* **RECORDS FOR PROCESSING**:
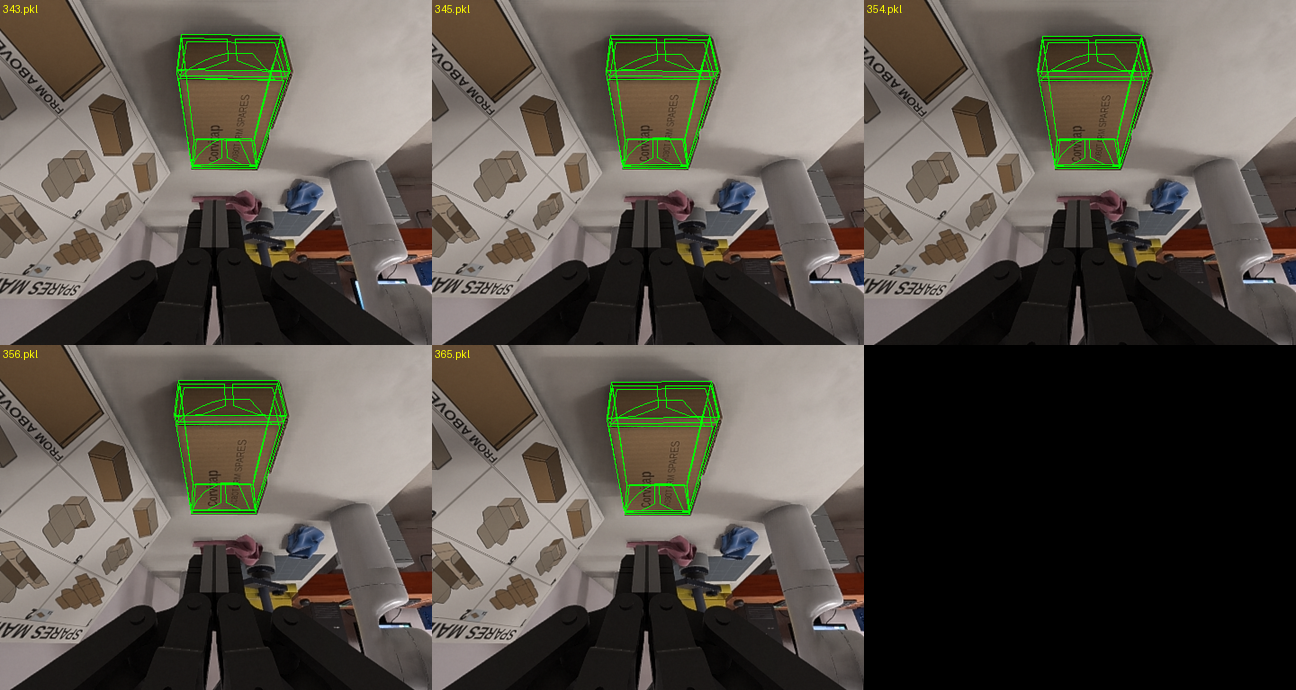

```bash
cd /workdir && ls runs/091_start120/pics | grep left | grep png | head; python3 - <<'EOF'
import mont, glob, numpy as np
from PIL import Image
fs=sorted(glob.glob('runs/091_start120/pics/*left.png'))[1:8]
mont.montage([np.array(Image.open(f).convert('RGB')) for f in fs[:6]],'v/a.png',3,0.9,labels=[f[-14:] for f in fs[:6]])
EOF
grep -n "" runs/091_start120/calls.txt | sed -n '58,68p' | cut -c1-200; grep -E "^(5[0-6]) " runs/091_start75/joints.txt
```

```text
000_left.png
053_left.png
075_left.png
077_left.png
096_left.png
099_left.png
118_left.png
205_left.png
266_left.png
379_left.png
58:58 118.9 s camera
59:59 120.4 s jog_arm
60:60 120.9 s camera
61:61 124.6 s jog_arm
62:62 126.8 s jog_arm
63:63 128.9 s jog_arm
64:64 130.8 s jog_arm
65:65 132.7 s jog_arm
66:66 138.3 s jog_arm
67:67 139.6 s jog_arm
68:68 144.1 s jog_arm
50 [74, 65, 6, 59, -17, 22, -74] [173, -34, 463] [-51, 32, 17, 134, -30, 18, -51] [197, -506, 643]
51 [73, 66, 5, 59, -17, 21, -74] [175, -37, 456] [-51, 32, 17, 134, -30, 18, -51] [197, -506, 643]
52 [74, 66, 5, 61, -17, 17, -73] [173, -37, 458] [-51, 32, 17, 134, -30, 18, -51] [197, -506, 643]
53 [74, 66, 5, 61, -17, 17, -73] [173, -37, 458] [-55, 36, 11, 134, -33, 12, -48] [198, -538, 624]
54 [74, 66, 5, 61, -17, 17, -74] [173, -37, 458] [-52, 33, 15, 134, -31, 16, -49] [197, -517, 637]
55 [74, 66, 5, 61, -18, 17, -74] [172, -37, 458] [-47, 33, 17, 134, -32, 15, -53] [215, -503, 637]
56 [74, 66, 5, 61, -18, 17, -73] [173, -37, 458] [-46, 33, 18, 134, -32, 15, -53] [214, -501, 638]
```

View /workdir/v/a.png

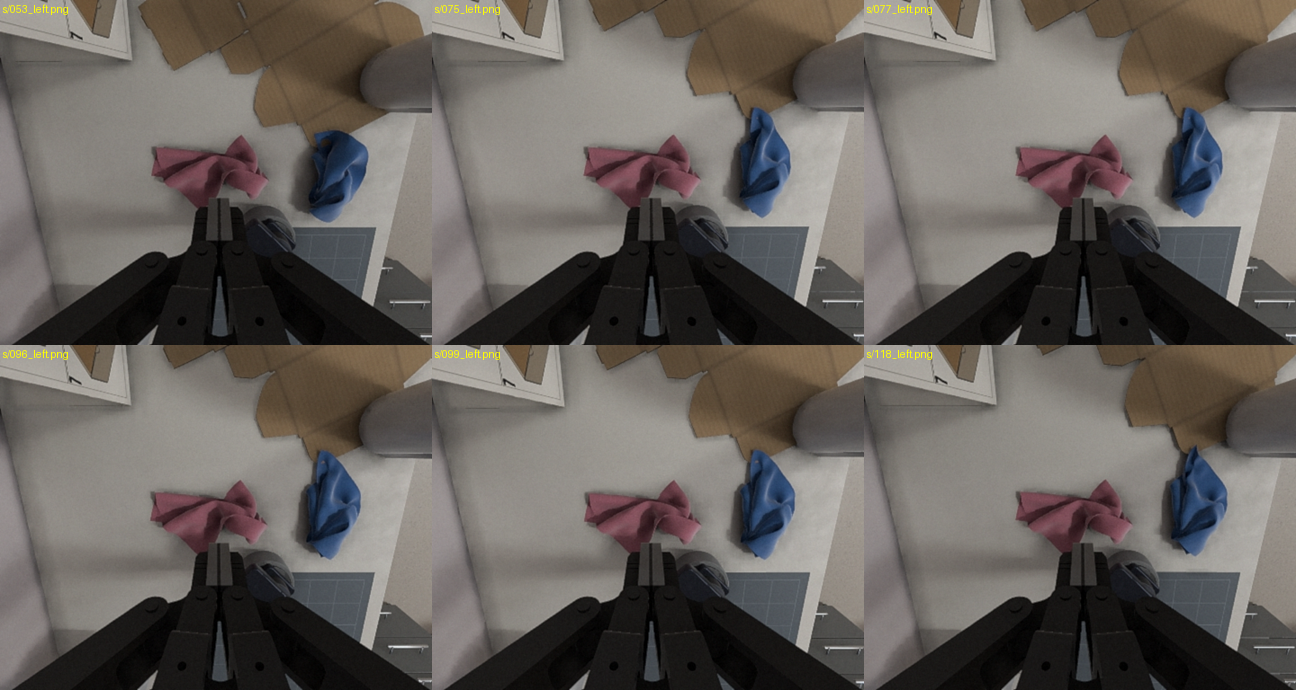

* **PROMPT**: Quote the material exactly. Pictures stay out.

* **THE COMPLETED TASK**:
```bash
cd /workdir && ls runs/091_start120/pics | grep left | grep png | head; python3 - <<'EOF'
import mont, glob, numpy as np
from PIL import Image
fs=sorted(glob.glob('runs/091_start120/pics/*left.png'))[1:8]
mont.montage([np.array(Image.open(f).convert('RGB')) for f in fs[:6]],'v/a.png',3,0.9,labels=[f[-14:] for f in fs[:6]])
EOF
grep -n "" runs/091_start120/calls.txt | sed -n '58,68p' | cut -c1-200; grep -E "^(5[0-6]) " runs/091_start75/joints.txt
```

```text
000_left.png
053_left.png
075_left.png
077_left.png
096_left.png
099_left.png
118_left.png
205_left.png
266_left.png
379_left.png
58:58 118.9 s camera
59:59 120.4 s jog_arm
60:60 120.9 s camera
61:61 124.6 s jog_arm
62:62 126.8 s jog_arm
63:63 128.9 s jog_arm
64:64 130.8 s jog_arm
65:65 132.7 s jog_arm
66:66 138.3 s jog_arm
67:67 139.6 s jog_arm
68:68 144.1 s jog_arm
50 [74, 65, 6, 59, -17, 22, -74] [173, -34, 463] [-51, 32, 17, 134, -30, 18, -51] [197, -506, 643]
51 [73, 66, 5, 59, -17, 21, -74] [175, -37, 456] [-51, 32, 17, 134, -30, 18, -51] [197, -506, 643]
52 [74, 66, 5, 61, -17, 17, -73] [173, -37, 458] [-51, 32, 17, 134, -30, 18, -51] [197, -506, 643]
53 [74, 66, 5, 61, -17, 17, -73] [173, -37, 458] [-55, 36, 11, 134, -33, 12, -48] [198, -538, 624]
54 [74, 66, 5, 61, -17, 17, -74] [173, -37, 458] [-52, 33, 15, 134, -31, 16, -49] [197, -517, 637]
55 [74, 66, 5, 61, -18, 17, -74] [172, -37, 458] [-47, 33, 17, 134, -32, 15, -53] [215, -503, 637]
56 [74, 66, 5, 61, -18, 17, -73] [173, -37, 458] [-46, 33, 18, 134, -32, 15, -53] [214, -501, 638]
```

View /workdir/v/a.png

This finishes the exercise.